Guo Xuefeng, Gorodetsky Alon A, Hone James, Barton Jacqueline K, Nuckolls Colin
Department of Chemistry, Columbia University, New York 10027, USA.
Nat Nanotechnol. 2008 Mar;3(3):163-7. doi: 10.1038/nnano.2008.4. Epub 2008 Feb 10.
We describe a general method to integrate DNA strands between single-walled carbon nanotube electrodes and to measure their electrical properties. We modified DNA sequences with amines on either the 5' terminus or both the 3' and 5' termini and coupled these to the single-walled carbon nanotube electrodes through amide linkages, enabling the electrical properties of complementary and mismatched strands to be measured. Well-matched duplex DNA in the gap between the electrodes exhibits a resistance on the order of 1 M(Omega). A single GT or CA mismatch in a DNA 15-mer increases the resistance of the duplex approximately 300-fold relative to a well-matched one. Certain DNA sequences oriented within this gap are substrates for Alu I, a blunt end restriction enzyme. This enzyme cuts the DNA and eliminates the conductive path, supporting the supposition that the DNA is in its native conformation when bridging the ends of the single-walled carbon nanotubes.

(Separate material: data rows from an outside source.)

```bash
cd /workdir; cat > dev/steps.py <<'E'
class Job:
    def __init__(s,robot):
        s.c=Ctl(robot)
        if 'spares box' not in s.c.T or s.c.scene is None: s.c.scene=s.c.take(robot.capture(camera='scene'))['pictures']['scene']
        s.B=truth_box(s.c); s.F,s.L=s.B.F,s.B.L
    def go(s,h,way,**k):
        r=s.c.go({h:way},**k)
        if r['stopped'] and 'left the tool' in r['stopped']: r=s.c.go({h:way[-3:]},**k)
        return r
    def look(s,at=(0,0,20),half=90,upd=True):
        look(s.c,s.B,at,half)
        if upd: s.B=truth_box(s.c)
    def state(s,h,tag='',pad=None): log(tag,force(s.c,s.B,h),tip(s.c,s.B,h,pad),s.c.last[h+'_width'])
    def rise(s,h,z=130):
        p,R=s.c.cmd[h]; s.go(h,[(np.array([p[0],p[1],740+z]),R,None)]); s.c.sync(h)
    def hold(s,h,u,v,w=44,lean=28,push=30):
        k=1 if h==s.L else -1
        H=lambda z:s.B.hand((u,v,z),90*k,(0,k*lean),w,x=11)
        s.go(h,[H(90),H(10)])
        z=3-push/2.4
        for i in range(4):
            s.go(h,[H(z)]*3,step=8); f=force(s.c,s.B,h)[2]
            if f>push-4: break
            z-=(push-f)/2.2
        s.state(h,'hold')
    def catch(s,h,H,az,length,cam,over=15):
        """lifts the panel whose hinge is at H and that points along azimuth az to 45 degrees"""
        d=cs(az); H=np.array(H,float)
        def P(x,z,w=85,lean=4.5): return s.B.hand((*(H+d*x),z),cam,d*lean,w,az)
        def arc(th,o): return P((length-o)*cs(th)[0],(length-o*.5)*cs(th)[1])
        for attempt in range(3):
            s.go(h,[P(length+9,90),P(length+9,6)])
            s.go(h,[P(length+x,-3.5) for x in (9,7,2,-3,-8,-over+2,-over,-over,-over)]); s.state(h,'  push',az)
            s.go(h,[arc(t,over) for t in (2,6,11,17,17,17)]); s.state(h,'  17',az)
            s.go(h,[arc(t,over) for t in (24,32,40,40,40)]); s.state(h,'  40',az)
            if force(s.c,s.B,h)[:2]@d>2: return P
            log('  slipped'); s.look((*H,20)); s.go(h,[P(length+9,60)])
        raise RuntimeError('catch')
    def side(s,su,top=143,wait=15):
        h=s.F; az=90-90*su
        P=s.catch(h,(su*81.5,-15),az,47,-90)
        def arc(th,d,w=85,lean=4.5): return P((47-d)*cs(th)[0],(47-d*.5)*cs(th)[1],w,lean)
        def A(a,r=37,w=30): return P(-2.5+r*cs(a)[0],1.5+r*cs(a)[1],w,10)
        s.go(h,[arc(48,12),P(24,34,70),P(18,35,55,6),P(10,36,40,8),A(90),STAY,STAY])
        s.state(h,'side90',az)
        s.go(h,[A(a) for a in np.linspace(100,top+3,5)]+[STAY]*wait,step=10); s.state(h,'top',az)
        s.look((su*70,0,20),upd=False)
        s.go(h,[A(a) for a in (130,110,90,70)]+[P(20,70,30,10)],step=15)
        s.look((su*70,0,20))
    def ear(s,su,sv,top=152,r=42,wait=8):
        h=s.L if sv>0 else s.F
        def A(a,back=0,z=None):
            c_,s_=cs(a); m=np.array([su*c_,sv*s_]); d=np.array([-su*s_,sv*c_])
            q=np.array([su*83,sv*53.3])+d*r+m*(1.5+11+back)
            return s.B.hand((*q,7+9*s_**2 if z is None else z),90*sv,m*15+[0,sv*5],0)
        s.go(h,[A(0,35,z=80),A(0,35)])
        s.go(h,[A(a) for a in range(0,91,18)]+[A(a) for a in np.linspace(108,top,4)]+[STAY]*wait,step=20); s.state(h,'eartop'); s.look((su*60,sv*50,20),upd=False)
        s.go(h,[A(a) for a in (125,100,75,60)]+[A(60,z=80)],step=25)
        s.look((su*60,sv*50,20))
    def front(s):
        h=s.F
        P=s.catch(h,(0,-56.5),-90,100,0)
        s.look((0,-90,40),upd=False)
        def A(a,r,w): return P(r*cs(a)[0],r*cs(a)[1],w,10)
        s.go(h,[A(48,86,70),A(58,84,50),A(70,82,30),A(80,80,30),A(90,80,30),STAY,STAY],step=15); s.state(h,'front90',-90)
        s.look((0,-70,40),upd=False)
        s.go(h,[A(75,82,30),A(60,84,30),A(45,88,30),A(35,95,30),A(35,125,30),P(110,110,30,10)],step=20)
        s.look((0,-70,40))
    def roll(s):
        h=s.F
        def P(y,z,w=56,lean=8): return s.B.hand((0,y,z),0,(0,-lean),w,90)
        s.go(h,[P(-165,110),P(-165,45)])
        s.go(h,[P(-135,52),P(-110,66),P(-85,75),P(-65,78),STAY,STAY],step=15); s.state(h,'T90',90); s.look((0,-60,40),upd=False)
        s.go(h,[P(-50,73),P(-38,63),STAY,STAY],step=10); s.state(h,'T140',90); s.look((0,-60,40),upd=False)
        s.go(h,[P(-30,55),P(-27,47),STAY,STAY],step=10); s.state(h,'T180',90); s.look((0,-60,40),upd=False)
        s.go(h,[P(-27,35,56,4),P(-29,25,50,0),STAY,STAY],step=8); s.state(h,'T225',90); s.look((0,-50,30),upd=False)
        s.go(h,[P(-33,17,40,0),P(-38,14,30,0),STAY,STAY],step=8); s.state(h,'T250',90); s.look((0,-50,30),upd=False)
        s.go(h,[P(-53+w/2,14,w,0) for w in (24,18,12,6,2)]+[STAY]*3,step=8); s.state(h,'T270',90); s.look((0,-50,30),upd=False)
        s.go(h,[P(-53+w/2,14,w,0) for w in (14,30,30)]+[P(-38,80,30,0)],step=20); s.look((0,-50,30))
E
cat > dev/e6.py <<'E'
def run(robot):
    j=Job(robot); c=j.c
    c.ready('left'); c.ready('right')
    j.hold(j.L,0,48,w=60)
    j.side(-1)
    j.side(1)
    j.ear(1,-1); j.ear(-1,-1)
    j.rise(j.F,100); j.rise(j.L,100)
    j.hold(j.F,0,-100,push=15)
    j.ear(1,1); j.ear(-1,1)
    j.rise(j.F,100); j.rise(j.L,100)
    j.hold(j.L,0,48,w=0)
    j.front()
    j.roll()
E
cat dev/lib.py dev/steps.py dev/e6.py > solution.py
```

我们描述了一种将DNA链整合到单壁碳纳米管电极之间并测量其电学性质的通用方法。我们在DNA序列的5'末端或3'和5'末端都用胺进行了修饰,并通过酰胺键将这些序列连接到单壁碳纳米管电极上,从而能够测量互补链和错配链的电学性质。电极之间间隙中匹配良好的双链DNA表现出约1 MΩ的电阻。在15聚体DNA中单个GT或CA错配会使双链体的电阻相对于匹配良好的双链体增加约300倍。在此间隙内定向的某些DNA序列是平端限制酶Alu I的底物。这种酶切割DNA并消除导电路径,支持了DNA在桥接单壁碳纳米管末端时处于天然构象的假设。